Happy at home

Happy at home

It’s now six months since Cathal Duncan took on the role of head chef at Hadski’s in Belfast, bringing with him experience at some of Belfast and London’s best eateries.

Originally from Dublin, 31-year-old Cathal Duncan reached the high-point in his kitchen career six months ago when he took the job as head chef at Niall McKenna’s award-winning Belfast restaurant, Hadski’s.

It’s an ideal post for Cathal, who has lived in Belfast for most of his life, but that’s not to say that his work in the trade hasn’t taken him much further afield in the past.

He began his catering career at the King’s Head in Belfast when he was 20, working as a commis chef and studying at Belfast Met for a level two NVQ. Six months later, he had re-located to the prestigious Merchant Hotel in Belfast where he spent two-and-a-half years, eventually progressing to the level of chef de partie.

“The Merchant was brilliant,” he recalls. “With it being a hotel, I learned a range of different skills. We did banqueting and we also had the fine dining restaurant, so there was a broad range of things to learn.”

Eventually, Cathal was lured away to London where he took up a post as chef de partie at the former Rousillon restaurant in Pimlico – his first experience of cooking in a Michelin-starred eatery. That venue closed its doors about six months later and Cathal moved on to the Sir Terence Conran-designed Boundary restaurant in Shoreditch.

But by the time he was 26, Cathal had yielded to the lure of home and returned to a job at newly-opened Ox in Belfast:

“I’d been in London for nearly four years by that stage and I fancied a change,” says Cathal. “I had considered France, but then I got offered a job at Ox and I came back for that.”

Cathal stayed at the top city eatery as sous chef for about a year:

“It was brilliant,” he says. “It was just around the time that Ox had opened and it was a great experience. It was a really great atmosphere and very interesting to be able to work with Stephen [Toman]. It was a different style of food to what I’d been used to but it was very interesting.”

It was Niall McKenna and James Street South which eventually took Cathal away from Ox. He took a position with the acclaimed city centre venue after about a year at OX and spent the next 18 months there before the head chef’s position came up at sister restaurant, Hadski’s in Donegall Street, six months ago.

“The idea in my head for Hadski’s is to create a kind of neighbourhood restaurant,” Cathal told LCN. “We have a broad ranging menu in here, you can have a burger, we have a couple of steaks, but we also have more restaurant-type dishes as well. We cater for what we think our customers want. If it’s just a burger and pint, that’s fine, but you can also opt for three courses with wine.

“The main thing that I have noticed since I came back to Northern Ireland is the quality of the ingredients and the produce that we have.

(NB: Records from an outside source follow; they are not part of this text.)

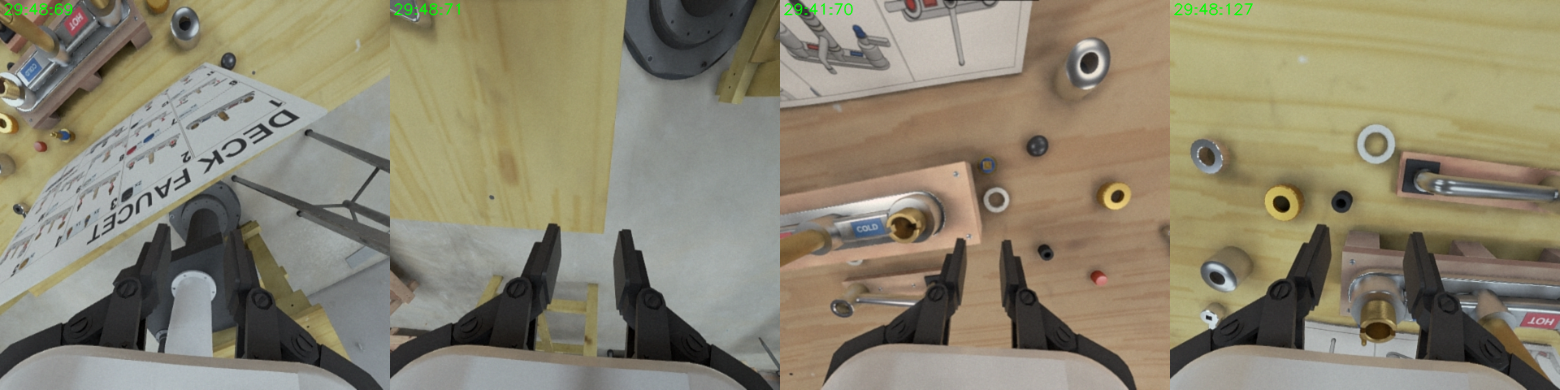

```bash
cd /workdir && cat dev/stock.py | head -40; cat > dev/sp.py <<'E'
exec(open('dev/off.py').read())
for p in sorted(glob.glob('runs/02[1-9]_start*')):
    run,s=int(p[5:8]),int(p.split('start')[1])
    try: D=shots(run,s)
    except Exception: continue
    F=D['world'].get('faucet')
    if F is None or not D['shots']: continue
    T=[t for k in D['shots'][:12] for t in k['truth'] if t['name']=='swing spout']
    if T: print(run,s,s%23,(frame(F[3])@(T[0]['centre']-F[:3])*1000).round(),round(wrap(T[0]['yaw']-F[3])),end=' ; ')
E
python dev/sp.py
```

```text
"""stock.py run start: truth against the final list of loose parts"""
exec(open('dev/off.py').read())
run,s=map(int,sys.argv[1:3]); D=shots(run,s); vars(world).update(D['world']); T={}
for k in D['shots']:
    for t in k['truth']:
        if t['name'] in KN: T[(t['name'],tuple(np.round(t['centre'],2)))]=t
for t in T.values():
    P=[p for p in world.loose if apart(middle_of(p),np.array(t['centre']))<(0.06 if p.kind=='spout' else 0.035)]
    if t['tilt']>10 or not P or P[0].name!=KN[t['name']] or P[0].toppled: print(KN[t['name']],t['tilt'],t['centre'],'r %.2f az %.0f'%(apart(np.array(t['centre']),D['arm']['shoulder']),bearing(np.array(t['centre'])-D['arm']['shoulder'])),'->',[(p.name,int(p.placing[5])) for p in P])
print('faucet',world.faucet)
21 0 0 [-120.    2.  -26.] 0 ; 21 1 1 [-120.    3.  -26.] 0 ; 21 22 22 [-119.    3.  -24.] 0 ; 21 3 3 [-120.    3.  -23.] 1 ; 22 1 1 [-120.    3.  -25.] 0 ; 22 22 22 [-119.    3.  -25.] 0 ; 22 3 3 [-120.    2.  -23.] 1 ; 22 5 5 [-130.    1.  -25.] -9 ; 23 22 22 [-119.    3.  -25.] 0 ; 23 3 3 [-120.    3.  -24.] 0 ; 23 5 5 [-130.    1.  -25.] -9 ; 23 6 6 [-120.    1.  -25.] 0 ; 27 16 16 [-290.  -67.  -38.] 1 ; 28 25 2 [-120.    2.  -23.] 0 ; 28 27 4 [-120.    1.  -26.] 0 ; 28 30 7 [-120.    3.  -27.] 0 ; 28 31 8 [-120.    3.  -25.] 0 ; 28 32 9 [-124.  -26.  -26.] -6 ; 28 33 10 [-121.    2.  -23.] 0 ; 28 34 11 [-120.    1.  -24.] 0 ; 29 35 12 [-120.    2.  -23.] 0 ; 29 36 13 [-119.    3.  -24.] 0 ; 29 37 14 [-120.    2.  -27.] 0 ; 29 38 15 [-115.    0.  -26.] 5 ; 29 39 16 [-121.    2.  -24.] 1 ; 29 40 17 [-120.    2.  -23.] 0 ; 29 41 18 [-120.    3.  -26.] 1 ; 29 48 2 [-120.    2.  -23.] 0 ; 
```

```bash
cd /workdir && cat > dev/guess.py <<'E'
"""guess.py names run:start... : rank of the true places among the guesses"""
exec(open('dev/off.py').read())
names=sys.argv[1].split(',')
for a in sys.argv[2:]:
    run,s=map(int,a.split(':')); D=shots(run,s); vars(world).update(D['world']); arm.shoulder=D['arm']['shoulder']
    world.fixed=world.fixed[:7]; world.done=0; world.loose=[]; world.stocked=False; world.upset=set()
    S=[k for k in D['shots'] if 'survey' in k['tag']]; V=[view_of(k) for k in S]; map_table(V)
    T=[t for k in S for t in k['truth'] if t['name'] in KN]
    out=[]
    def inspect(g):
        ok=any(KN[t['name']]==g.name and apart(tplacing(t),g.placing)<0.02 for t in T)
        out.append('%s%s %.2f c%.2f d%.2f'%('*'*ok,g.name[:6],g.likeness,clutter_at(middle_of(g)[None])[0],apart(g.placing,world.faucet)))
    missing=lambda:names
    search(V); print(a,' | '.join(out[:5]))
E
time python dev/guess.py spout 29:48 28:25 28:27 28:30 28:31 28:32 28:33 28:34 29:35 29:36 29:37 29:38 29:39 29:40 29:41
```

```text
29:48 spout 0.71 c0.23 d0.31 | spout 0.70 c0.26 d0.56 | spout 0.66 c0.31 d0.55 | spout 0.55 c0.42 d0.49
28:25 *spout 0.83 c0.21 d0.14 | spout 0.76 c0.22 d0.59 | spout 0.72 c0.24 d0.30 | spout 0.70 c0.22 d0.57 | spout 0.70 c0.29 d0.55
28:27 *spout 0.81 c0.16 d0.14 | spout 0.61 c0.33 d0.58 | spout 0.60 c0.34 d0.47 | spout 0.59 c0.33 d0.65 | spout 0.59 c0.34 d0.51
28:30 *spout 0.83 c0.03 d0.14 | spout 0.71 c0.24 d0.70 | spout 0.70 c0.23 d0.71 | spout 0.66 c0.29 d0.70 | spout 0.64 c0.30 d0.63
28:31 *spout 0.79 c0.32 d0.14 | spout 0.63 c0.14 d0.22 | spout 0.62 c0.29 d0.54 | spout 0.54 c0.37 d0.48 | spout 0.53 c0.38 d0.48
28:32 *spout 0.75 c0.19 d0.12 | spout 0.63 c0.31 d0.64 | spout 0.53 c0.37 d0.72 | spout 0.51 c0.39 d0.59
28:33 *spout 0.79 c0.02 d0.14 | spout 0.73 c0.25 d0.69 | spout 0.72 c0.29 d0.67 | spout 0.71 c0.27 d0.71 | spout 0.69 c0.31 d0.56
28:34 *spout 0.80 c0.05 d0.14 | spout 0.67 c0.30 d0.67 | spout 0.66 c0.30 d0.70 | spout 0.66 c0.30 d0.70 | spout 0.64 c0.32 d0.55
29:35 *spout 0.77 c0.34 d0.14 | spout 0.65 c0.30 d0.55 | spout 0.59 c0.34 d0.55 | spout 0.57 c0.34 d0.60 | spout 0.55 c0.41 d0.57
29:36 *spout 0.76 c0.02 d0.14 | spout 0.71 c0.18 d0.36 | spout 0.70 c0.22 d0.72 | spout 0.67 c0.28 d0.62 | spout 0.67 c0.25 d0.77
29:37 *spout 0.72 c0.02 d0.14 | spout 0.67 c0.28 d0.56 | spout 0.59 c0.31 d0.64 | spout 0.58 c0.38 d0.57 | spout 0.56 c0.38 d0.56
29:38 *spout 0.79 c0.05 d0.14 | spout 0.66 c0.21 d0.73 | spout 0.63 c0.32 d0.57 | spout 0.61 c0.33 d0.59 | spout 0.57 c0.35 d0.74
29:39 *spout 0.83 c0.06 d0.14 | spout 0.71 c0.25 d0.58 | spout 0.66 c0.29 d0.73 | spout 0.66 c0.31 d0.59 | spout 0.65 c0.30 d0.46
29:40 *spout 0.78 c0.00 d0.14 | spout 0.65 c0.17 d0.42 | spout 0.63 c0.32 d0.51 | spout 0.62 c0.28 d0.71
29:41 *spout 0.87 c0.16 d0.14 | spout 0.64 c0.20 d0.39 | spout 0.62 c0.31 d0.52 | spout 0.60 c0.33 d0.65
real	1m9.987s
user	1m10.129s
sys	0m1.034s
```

We try to use as much local produce as we can but still bring in influences from around the Continent, stuff I’ve picked up on my travels. It’s one of the ways that we try to set ourselves apart.”

When it comes to picking out the hardest element of his job at Hadski’s, Cathal says that for many head chefs, organising and managing the team can be the biggest challenge:

“It’s really a deadline-driven atmosphere and getting lots of other people to work together as a team can be a bit of a task,” he admits.

And while Cathal also believes that the quality of restaurants in Northern Ireland is getting better every year – a trend he ascribes to “certain people taking risks and going out on their own” – he also feels that the “general standard among young chefs is slipping a little”. That’s part of the motivation behind James Street South’s acclaimed apprenticeship programme.

“There is a shortage of well-trained and skilled chefs, but to be perfectly honest about it, a lot of young guys are coming in with an expectation that is well on from where their skill levels would be,” he adds. “I’ve built a strong team here at Hadski’s, five or six young guys who are really into what we’re doing here and one of my main concerns now is making sure that we hang on to them.”

Cathal says that while he is very happy in his current post, he doesn’t see Hadski’s as his last head chef’s position:

“I would like to take a restaurant on from opening and build it up, put my own mark on it,” he says. “Hadski’s was already very successful when I started here. It would be nice to be given a blank canvas to put my own signature on.

“But Niall is great to work for and I don’t think that the restaurant scene here would be where it is now without him. He is definitely a role model for a lot of other chefs out there.”